The final Martin Beck novel (though it’s not entirely clear from the novel — with Per Wahloo dying) is about Beck being hired (involuntarily enlisted) to design and execute a security plan with a visiting US Senator of dubious reputation and politics. It’s 1975 and politics are fraught.
We start with a terrorist bombing in a far away country showing a sophisticated network of terrorists (more so mercenaries for hire) who specialize in precision attacks. We then jump to a court case in which a young woman from the countryside, who wandered into a bank with a knife strapped to her belt is mistaken for a bank robber and through a case of prosecutory aggression is on trial. Beck testifies on behalf of the young woman, providing his analysis and expertise on her general naivete about modern society (a kind of primitivatist anti-capital hippie) who was simply trying to borrow money for a trip to the US to see the father of her child before being mistaken for a bank robber.
The novel then spends a lot of time with Beck and his new girlfriend (a leftist) as they enjoy a post-divorce romance and possibilities about the future.

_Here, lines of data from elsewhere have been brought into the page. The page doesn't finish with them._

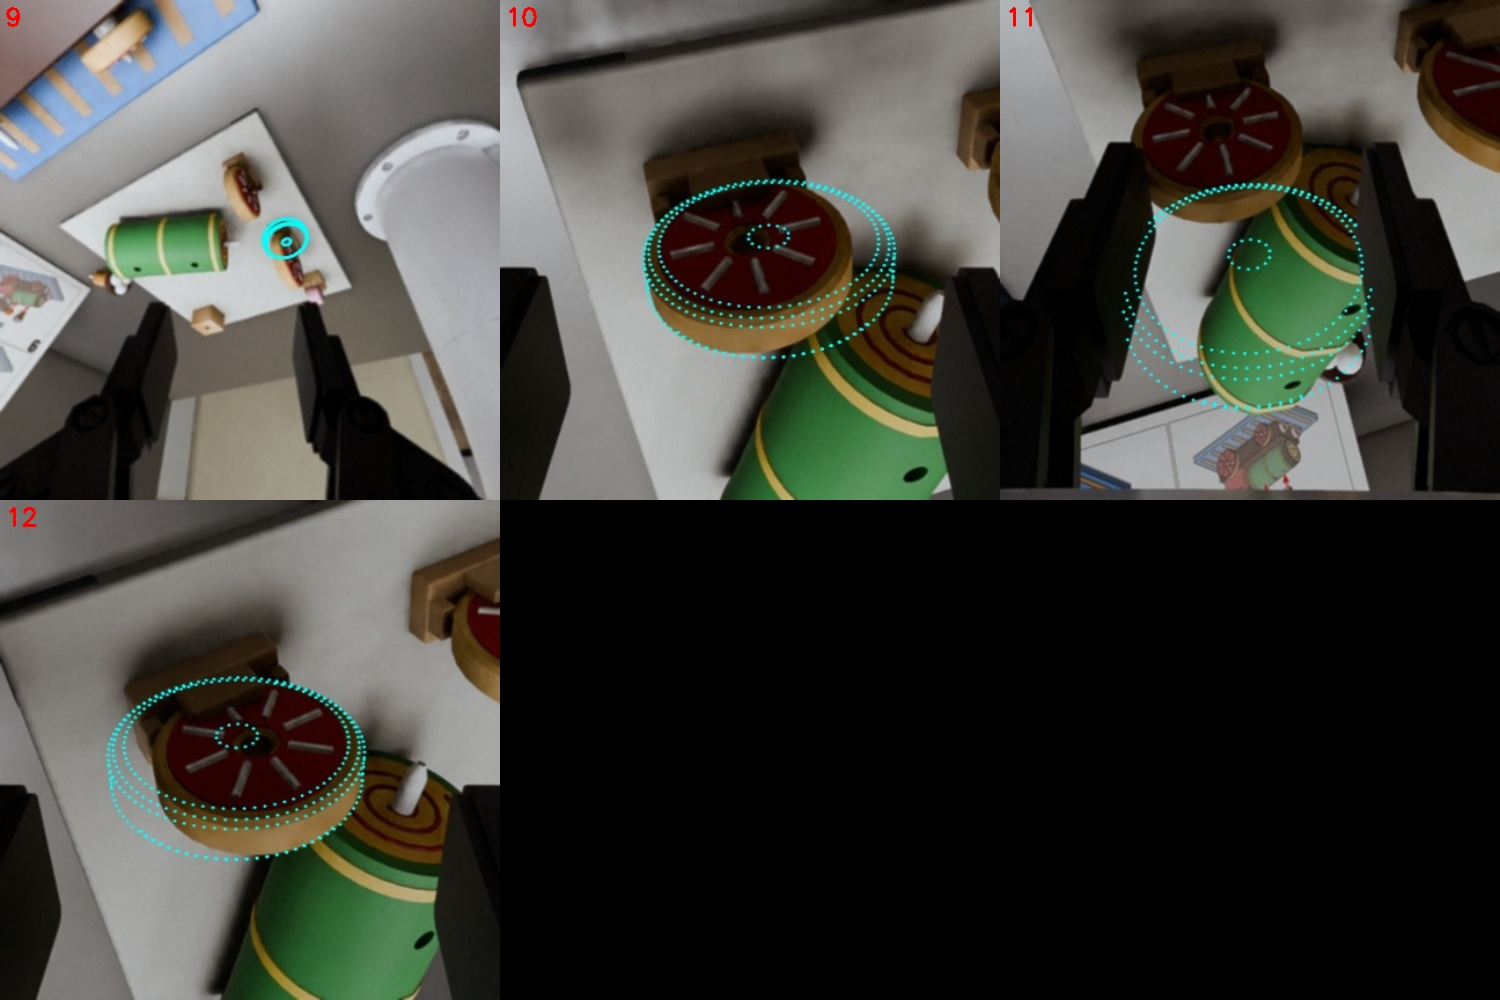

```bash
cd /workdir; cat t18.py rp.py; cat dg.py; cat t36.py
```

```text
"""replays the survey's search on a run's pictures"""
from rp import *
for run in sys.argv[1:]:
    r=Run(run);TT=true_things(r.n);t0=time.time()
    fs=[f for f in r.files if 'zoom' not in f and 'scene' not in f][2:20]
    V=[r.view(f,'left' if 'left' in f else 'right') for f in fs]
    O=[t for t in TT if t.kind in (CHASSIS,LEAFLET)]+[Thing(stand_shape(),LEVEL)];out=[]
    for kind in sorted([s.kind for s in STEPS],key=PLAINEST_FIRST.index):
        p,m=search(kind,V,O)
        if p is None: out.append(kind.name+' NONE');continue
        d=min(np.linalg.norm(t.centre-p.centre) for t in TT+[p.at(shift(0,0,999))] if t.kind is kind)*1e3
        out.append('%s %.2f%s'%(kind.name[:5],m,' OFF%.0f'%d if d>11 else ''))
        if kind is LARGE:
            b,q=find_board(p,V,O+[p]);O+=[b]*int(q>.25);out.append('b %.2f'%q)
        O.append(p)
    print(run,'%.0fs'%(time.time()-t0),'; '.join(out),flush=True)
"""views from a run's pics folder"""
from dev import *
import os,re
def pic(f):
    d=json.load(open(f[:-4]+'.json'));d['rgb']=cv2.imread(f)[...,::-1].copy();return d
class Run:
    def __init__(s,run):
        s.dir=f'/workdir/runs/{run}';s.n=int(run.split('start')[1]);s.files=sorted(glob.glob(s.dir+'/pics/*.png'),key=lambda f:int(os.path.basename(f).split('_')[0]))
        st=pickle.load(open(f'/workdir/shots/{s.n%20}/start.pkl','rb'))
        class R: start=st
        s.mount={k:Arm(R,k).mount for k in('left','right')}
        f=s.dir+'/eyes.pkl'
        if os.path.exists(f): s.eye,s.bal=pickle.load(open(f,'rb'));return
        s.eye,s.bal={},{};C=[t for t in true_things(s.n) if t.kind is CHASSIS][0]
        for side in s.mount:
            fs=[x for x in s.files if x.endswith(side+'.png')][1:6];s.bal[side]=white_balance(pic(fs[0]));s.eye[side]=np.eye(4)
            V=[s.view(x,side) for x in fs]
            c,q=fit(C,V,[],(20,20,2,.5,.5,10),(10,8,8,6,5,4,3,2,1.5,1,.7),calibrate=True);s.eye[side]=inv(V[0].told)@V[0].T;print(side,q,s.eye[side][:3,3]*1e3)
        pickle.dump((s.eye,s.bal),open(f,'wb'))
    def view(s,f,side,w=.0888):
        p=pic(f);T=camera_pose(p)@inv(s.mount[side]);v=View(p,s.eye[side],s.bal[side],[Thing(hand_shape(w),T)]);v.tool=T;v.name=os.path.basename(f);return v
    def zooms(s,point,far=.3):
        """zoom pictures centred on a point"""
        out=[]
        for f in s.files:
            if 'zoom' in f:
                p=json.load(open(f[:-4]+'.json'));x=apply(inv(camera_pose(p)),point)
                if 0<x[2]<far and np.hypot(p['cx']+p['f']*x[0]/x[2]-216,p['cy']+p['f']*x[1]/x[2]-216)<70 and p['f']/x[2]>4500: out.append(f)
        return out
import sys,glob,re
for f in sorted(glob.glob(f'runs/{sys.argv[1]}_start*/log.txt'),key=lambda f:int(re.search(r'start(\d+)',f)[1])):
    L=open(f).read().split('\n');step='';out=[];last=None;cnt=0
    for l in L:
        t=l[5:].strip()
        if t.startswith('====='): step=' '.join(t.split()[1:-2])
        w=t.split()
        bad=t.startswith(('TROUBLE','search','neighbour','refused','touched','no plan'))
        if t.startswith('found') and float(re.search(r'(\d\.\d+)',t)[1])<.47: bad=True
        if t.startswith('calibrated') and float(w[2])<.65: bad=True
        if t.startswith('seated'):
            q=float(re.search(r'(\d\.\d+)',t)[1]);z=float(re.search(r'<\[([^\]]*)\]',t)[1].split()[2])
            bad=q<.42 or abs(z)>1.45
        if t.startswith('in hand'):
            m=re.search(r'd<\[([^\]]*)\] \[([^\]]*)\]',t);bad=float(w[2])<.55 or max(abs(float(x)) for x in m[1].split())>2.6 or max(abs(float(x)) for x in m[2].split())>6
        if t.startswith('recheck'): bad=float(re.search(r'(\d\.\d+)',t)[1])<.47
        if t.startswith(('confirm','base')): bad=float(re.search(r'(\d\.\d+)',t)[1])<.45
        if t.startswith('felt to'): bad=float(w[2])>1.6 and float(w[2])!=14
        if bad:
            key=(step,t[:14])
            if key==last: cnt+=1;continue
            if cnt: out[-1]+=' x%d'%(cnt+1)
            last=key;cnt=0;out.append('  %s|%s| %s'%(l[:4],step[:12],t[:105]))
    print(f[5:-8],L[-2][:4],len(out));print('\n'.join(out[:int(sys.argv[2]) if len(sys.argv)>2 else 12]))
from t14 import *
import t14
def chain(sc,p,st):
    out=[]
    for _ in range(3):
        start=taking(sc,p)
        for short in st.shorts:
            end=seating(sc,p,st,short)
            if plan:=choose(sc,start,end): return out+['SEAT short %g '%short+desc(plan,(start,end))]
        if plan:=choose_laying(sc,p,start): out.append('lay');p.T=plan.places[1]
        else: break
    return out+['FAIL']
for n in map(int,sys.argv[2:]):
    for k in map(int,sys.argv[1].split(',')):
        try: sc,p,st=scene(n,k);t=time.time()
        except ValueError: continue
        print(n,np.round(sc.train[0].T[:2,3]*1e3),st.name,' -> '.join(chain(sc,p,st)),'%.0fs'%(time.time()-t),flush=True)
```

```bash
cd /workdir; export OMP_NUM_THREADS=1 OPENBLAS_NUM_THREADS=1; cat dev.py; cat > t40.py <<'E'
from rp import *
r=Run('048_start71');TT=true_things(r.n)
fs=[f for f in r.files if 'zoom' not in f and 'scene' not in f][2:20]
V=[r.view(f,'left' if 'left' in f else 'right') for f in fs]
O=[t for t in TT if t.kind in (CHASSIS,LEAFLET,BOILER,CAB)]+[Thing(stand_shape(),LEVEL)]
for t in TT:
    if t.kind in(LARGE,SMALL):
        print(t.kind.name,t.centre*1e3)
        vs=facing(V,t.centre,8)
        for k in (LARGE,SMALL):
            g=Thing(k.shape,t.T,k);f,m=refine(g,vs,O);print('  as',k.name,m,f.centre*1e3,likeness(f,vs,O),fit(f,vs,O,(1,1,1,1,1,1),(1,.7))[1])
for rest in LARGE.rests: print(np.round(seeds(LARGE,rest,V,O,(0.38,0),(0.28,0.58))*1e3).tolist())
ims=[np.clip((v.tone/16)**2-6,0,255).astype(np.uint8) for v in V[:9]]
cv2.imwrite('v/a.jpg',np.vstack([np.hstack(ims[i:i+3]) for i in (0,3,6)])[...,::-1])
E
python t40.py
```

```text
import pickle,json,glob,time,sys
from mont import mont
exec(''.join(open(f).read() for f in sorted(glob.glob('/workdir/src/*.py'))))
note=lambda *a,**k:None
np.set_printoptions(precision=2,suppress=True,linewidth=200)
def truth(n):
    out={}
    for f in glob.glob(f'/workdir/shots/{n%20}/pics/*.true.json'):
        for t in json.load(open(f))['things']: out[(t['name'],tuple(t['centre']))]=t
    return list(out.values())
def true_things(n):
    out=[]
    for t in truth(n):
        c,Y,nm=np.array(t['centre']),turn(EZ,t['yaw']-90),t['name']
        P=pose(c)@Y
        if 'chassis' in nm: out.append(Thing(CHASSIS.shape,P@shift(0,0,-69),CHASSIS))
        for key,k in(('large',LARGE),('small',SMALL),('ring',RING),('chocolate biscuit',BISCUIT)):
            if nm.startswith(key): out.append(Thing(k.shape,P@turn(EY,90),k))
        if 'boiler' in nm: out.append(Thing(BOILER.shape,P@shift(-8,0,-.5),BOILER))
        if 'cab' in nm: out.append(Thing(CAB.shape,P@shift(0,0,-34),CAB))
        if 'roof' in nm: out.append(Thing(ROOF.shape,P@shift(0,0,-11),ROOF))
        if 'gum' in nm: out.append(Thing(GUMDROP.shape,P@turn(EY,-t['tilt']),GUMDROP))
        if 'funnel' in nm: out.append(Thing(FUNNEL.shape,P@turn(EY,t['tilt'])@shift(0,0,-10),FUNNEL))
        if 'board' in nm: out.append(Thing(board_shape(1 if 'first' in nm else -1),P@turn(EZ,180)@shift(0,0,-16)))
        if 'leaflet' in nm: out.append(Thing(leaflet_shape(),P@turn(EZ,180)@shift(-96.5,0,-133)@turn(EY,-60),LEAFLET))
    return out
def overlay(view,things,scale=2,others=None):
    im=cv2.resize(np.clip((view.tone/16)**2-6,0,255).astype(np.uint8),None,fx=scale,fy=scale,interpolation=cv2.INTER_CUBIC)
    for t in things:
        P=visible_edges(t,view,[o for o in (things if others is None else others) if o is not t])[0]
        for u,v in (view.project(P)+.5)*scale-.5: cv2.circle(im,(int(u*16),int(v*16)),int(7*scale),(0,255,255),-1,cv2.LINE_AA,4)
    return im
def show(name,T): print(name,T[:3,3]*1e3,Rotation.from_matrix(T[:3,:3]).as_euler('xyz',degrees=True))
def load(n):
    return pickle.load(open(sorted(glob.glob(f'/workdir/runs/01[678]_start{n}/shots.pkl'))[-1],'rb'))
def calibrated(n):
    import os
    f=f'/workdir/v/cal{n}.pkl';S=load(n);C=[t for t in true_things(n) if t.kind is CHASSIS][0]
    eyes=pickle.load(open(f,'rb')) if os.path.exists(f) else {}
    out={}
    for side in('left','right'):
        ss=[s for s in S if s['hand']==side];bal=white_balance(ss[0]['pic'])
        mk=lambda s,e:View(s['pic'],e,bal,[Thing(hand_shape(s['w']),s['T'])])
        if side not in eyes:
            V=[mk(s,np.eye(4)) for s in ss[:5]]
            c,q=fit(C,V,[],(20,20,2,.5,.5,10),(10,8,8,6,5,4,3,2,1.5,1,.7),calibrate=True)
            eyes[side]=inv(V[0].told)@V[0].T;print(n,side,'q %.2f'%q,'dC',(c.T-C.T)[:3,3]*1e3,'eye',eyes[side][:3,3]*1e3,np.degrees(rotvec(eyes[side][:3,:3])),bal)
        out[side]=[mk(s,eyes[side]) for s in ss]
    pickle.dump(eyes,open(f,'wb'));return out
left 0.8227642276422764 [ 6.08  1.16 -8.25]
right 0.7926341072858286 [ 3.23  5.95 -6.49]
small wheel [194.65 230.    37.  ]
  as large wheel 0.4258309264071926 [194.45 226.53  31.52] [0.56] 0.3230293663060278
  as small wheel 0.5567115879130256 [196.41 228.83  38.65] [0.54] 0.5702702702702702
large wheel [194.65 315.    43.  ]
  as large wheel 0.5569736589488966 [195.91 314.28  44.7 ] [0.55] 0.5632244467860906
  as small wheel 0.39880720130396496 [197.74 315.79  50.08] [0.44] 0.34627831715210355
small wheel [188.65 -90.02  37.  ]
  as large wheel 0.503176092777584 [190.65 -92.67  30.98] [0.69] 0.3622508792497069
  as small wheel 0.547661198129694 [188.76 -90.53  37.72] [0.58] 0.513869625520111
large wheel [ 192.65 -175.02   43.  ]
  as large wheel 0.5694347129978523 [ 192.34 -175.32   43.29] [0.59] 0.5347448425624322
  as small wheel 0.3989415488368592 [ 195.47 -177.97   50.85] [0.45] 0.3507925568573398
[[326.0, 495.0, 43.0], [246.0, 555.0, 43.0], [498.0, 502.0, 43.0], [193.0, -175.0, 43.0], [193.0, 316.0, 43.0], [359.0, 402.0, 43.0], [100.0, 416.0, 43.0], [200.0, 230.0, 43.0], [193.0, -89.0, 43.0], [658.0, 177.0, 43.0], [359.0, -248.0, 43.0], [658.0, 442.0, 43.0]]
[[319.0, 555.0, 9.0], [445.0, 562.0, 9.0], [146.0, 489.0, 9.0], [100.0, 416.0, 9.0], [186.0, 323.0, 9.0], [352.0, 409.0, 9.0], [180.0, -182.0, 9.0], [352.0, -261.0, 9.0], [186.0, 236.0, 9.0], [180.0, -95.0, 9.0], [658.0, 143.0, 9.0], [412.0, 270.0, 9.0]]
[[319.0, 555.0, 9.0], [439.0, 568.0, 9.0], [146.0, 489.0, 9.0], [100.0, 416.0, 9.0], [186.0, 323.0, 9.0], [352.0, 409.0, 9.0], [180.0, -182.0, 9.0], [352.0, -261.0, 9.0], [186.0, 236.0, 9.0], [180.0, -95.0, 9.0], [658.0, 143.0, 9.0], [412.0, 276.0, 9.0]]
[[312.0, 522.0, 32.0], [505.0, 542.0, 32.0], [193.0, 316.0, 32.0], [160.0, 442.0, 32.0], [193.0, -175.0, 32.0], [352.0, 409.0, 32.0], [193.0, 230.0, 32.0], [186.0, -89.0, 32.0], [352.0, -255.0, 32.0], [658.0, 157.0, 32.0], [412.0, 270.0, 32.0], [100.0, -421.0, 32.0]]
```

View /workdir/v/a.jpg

As the visit from the US Senator approached, tensions heighten, and an unrelated set of crimes threaten to disrupt or confuse or allow for the possibility of assassination.
Like I said, it’s a final novel, even if unwittingly and it works as such. There’s a sense in the novel of times changing, with Beck being older and thinking about age and time passing, and finding himself sympathetic with the frustrations of the youth in his country.